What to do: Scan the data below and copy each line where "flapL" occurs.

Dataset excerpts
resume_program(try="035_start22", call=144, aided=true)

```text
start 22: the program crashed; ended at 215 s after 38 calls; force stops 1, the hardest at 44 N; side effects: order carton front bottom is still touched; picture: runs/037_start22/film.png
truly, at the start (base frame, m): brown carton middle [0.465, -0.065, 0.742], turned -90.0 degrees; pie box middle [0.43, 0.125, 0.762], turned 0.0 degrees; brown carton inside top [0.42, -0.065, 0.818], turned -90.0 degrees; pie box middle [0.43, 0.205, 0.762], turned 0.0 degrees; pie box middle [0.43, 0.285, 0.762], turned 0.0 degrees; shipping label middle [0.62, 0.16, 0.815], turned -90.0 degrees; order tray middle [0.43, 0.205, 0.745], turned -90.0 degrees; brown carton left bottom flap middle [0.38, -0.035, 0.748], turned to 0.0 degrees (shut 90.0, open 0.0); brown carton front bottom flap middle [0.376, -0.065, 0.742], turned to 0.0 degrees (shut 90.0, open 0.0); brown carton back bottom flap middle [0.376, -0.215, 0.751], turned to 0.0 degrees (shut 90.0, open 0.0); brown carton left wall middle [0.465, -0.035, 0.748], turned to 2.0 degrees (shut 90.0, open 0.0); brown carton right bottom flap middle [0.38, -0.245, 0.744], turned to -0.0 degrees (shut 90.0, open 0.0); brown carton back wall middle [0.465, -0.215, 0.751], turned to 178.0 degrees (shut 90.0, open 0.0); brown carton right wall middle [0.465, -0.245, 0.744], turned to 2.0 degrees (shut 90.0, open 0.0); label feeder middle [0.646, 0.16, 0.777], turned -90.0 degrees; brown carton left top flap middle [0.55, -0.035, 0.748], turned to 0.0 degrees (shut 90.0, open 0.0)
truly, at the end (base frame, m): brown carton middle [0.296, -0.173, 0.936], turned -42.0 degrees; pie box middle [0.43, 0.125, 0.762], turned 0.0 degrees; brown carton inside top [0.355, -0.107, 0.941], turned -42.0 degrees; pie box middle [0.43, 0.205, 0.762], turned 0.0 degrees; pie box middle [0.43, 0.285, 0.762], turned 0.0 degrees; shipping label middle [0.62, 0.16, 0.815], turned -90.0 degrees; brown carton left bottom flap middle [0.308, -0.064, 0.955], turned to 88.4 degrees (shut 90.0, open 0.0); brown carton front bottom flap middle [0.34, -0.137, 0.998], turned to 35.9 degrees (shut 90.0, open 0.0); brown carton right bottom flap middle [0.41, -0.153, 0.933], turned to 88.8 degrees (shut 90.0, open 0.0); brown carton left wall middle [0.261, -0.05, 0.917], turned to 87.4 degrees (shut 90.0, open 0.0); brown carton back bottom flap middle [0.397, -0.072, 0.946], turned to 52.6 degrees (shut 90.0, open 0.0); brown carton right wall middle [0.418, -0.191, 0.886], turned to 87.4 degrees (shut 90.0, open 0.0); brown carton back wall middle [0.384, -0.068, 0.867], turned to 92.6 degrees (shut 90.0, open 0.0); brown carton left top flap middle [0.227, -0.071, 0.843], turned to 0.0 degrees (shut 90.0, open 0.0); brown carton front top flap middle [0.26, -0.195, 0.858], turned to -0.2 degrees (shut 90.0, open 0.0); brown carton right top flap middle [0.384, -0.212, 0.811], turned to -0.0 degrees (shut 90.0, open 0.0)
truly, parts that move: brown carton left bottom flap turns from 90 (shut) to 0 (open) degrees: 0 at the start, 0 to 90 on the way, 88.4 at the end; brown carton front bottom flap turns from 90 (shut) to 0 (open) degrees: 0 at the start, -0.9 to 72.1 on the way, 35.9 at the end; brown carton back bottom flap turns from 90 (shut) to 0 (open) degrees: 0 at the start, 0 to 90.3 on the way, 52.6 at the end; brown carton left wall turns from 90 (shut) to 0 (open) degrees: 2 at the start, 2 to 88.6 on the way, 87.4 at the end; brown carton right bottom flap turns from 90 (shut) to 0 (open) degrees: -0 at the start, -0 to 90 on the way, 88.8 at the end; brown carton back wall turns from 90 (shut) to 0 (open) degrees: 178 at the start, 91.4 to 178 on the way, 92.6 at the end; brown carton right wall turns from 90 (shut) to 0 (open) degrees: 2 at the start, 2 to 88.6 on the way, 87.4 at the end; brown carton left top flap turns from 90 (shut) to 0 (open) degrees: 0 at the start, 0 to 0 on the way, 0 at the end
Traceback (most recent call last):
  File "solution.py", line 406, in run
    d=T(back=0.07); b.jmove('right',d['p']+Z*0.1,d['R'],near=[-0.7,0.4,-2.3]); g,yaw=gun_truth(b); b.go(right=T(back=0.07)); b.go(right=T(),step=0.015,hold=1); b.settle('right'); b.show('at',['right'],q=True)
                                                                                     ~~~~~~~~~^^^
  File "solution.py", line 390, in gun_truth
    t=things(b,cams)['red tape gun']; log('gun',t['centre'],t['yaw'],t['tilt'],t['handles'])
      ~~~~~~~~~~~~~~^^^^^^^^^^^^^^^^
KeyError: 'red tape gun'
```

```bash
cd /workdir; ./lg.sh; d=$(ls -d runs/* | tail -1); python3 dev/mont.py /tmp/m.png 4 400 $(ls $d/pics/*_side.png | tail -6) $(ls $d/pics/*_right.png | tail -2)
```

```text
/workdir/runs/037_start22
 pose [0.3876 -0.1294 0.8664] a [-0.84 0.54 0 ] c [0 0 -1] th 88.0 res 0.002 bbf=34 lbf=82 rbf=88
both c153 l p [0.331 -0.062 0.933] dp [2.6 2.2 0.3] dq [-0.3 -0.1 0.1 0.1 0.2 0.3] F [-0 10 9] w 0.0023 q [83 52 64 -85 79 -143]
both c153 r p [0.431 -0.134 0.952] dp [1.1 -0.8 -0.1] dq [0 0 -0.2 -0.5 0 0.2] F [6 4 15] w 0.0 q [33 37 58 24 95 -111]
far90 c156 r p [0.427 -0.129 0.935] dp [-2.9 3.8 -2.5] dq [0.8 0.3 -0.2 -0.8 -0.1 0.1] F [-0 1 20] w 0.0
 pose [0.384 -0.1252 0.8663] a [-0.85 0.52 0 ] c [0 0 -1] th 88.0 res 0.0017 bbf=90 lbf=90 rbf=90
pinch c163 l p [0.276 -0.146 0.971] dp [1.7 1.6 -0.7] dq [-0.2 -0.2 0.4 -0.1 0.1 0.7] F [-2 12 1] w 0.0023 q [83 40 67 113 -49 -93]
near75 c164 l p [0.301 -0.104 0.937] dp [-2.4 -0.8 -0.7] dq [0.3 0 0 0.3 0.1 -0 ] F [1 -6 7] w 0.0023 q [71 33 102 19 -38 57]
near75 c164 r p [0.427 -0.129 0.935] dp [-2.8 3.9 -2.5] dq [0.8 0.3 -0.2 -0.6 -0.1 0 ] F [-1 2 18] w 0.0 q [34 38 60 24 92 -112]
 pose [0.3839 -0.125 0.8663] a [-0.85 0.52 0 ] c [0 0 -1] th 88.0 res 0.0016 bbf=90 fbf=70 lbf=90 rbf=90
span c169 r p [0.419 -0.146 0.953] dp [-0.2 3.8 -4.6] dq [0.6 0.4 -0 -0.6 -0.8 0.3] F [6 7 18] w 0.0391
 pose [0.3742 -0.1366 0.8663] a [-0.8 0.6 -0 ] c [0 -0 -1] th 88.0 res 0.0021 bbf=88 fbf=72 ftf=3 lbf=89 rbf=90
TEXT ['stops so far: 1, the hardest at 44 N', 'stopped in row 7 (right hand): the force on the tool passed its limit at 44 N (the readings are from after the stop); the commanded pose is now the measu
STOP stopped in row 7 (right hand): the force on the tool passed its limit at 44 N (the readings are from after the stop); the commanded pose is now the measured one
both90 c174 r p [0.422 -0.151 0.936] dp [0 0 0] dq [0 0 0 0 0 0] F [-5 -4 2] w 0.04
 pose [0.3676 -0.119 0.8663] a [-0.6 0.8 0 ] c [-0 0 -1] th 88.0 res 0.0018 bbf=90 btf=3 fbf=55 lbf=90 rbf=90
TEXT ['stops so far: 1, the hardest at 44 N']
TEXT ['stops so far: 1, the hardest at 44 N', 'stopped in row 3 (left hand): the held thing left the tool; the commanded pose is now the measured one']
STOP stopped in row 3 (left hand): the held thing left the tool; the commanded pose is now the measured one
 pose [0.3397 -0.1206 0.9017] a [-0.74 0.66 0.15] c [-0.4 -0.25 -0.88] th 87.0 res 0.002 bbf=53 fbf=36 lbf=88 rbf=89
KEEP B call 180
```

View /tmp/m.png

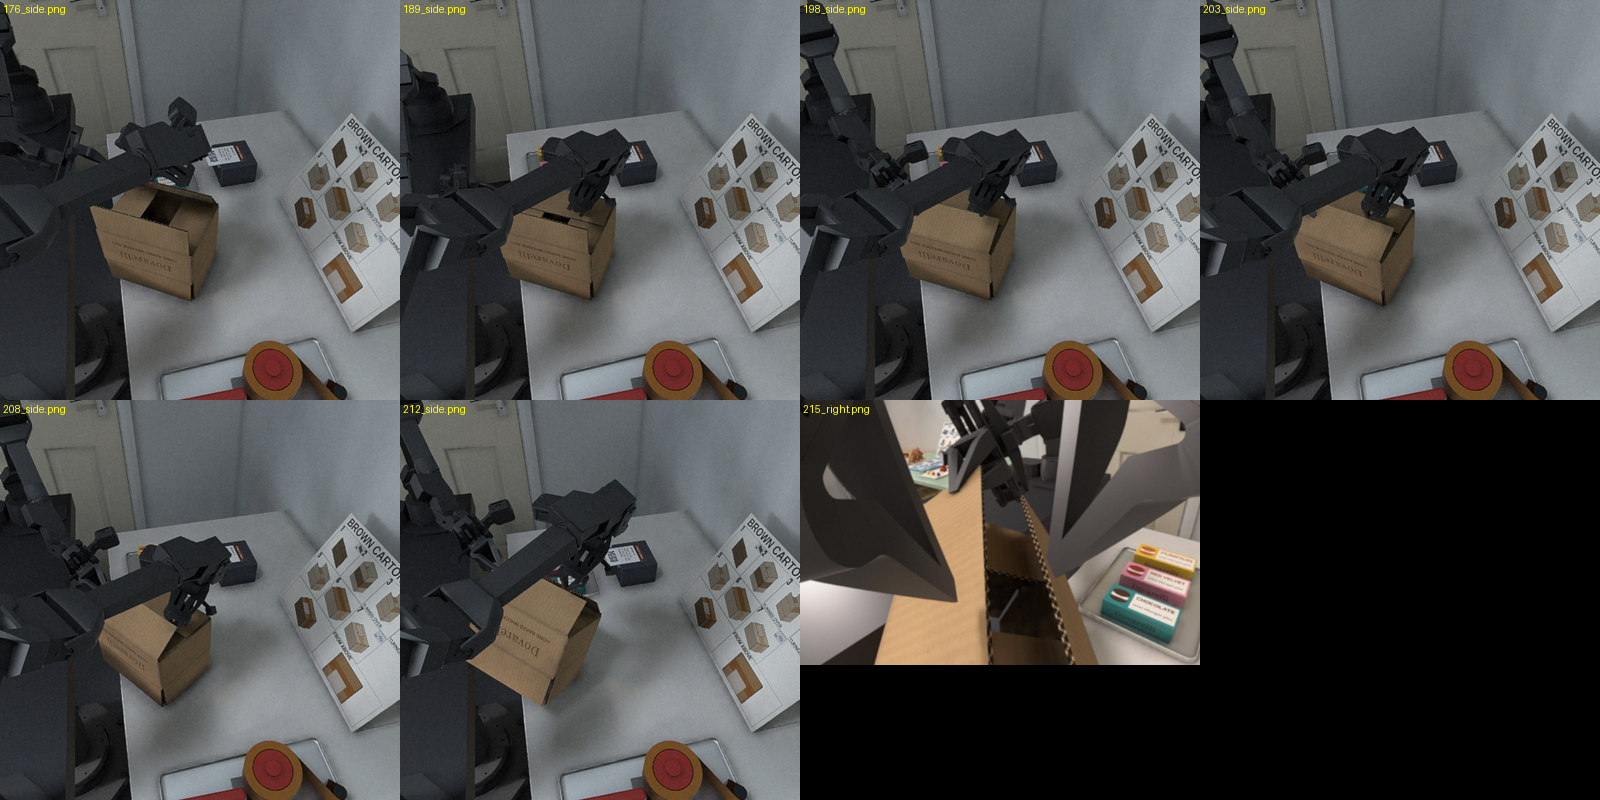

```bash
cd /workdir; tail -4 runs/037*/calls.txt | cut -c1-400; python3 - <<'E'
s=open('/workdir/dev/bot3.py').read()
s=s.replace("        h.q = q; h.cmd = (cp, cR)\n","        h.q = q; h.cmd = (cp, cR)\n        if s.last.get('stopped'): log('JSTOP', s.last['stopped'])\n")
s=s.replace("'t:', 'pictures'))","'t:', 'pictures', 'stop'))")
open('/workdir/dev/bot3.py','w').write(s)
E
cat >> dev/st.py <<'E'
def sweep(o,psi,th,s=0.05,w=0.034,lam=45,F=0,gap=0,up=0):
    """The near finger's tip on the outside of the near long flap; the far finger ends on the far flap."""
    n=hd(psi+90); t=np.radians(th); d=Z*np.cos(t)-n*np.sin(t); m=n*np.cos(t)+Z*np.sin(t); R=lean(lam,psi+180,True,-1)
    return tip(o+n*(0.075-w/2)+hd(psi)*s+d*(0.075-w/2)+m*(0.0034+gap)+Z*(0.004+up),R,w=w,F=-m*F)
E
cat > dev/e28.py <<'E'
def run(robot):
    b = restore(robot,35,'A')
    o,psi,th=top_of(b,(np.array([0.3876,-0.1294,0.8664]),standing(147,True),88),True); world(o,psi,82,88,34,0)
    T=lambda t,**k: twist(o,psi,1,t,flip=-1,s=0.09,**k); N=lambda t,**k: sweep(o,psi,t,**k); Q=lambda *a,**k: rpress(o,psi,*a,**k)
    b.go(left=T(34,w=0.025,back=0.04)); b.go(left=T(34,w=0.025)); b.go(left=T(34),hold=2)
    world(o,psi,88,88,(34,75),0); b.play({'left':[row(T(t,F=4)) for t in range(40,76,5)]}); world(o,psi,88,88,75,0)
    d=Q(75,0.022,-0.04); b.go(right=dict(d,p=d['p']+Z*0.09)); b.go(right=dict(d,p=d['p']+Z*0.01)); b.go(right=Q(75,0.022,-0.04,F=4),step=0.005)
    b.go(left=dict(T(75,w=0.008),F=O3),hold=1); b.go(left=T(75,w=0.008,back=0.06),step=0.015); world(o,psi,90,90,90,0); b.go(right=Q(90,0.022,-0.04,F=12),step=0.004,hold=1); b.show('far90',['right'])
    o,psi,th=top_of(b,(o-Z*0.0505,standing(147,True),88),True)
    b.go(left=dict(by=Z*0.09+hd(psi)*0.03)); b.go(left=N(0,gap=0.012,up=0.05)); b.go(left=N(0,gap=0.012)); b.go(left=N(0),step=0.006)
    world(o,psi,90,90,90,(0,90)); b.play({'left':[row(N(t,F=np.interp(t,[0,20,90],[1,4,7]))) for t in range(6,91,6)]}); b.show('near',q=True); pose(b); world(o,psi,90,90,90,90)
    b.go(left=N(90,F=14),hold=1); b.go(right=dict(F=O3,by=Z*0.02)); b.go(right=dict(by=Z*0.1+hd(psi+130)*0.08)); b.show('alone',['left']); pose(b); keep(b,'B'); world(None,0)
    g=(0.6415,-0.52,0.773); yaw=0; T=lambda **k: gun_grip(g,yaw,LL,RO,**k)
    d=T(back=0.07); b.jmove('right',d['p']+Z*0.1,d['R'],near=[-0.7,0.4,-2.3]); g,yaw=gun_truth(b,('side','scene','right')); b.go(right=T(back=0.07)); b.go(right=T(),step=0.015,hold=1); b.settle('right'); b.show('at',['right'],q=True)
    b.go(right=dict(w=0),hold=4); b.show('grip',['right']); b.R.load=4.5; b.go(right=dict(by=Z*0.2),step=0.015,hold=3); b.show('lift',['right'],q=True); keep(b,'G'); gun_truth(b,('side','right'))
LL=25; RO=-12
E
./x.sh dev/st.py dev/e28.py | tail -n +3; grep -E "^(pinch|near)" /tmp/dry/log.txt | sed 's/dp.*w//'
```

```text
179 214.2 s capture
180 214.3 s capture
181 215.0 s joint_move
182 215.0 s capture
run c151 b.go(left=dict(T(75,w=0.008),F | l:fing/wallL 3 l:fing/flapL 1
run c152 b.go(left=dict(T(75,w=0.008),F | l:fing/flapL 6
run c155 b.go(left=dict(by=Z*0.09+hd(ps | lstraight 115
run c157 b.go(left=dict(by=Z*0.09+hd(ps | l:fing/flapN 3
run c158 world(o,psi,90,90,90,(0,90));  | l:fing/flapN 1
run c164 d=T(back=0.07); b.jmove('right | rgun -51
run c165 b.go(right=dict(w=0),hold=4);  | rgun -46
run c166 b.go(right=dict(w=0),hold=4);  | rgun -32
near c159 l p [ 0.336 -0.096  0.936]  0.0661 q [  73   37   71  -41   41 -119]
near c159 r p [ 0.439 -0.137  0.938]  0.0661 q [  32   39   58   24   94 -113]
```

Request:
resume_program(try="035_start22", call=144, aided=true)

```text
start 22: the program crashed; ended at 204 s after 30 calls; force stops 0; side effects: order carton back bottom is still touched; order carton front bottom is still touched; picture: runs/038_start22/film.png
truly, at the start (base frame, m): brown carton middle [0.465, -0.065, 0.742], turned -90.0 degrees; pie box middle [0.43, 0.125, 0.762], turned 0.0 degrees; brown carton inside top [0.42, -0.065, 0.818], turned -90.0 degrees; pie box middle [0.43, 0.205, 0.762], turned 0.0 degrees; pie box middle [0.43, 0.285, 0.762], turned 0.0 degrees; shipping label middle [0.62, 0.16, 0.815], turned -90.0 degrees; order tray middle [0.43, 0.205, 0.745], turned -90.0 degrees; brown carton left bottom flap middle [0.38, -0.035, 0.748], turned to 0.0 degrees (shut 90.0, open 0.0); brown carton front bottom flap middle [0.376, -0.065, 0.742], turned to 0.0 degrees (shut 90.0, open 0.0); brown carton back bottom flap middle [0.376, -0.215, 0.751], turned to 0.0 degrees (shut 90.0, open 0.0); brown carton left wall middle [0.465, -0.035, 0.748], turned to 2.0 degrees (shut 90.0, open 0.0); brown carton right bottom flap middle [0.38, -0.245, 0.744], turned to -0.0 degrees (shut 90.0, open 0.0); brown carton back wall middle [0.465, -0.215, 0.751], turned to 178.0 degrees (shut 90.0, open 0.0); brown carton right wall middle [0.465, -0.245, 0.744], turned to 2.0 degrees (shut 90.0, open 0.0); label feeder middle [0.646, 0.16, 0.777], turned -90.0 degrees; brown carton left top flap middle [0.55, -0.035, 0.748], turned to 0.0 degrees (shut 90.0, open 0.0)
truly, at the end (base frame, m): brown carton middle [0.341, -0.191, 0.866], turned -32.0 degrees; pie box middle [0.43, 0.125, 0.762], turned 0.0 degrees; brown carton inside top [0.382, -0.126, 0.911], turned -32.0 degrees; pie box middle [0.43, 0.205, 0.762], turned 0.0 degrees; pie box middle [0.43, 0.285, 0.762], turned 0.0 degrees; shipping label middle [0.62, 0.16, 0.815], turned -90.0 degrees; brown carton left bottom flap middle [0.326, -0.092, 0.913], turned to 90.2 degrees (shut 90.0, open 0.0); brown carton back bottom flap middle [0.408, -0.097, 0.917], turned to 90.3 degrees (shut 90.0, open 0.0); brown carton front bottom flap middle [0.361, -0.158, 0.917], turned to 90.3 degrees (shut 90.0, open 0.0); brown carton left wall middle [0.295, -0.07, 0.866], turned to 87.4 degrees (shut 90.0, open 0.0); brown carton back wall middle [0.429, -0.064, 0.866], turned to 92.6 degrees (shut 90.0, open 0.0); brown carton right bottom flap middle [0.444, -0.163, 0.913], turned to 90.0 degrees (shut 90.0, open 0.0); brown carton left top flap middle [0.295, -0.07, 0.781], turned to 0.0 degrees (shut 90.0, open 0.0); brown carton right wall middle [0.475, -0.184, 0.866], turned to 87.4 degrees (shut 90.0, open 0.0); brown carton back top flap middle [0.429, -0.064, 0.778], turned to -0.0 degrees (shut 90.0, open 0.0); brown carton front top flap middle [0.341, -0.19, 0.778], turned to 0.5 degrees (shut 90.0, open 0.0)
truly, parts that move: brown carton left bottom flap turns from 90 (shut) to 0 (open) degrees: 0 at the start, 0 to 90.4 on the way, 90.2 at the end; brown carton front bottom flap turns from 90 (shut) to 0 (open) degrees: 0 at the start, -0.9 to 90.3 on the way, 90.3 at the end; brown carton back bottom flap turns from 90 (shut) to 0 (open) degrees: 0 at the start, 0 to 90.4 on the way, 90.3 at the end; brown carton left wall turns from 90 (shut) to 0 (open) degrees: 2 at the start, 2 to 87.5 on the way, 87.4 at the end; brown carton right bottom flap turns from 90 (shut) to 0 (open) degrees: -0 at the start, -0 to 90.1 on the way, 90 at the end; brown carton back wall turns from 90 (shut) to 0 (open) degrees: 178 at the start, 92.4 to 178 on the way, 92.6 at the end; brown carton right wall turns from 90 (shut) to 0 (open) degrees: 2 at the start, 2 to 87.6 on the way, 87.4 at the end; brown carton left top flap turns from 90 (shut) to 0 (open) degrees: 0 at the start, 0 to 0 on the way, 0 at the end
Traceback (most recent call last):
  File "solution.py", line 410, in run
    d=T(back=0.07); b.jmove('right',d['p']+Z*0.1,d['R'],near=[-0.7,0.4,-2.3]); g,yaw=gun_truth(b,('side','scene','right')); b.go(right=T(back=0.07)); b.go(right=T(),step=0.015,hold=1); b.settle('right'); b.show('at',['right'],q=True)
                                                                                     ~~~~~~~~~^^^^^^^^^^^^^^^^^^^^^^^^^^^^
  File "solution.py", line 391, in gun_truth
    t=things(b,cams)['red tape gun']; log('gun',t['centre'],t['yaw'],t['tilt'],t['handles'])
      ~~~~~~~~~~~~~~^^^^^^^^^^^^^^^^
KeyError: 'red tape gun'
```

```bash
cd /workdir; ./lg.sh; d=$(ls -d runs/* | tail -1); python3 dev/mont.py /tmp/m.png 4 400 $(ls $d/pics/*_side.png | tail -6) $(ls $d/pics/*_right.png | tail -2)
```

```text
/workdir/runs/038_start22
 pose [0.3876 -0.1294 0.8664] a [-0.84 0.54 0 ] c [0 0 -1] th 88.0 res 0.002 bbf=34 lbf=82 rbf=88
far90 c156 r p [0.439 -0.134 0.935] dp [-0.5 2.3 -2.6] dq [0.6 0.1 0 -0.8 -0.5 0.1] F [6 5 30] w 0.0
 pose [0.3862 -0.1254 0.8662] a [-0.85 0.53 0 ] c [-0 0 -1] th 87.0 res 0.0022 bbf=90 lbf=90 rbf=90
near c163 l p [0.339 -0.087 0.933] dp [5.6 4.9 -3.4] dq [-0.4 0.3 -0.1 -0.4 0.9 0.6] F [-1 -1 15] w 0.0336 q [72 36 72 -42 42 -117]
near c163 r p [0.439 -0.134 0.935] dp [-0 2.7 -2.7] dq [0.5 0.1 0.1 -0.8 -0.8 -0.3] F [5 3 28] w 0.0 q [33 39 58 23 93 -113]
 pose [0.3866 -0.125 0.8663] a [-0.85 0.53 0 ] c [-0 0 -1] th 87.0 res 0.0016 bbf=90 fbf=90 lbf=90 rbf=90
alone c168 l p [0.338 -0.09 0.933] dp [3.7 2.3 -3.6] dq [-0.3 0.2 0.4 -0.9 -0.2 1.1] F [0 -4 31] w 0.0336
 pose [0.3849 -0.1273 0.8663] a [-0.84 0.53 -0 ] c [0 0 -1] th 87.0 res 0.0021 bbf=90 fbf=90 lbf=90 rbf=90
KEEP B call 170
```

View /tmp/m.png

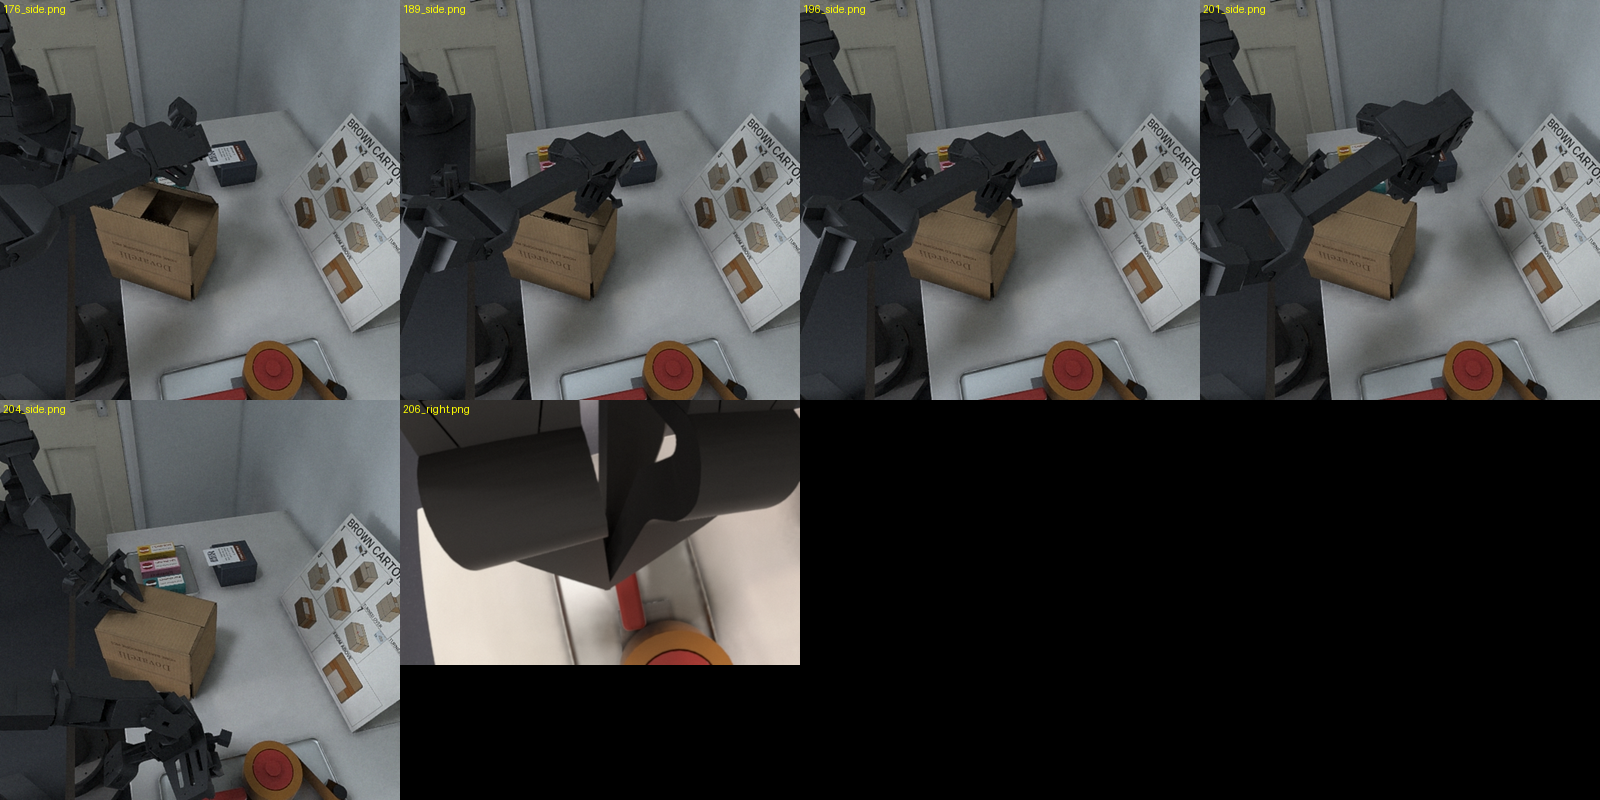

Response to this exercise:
run c151 b.go(left=dict(T(75,w=0.008),F | l:fing/wallL 3 l:fing/flapL 1
run c152 b.go(left=dict(T(75,w=0.008),F | l:fing/flapL 6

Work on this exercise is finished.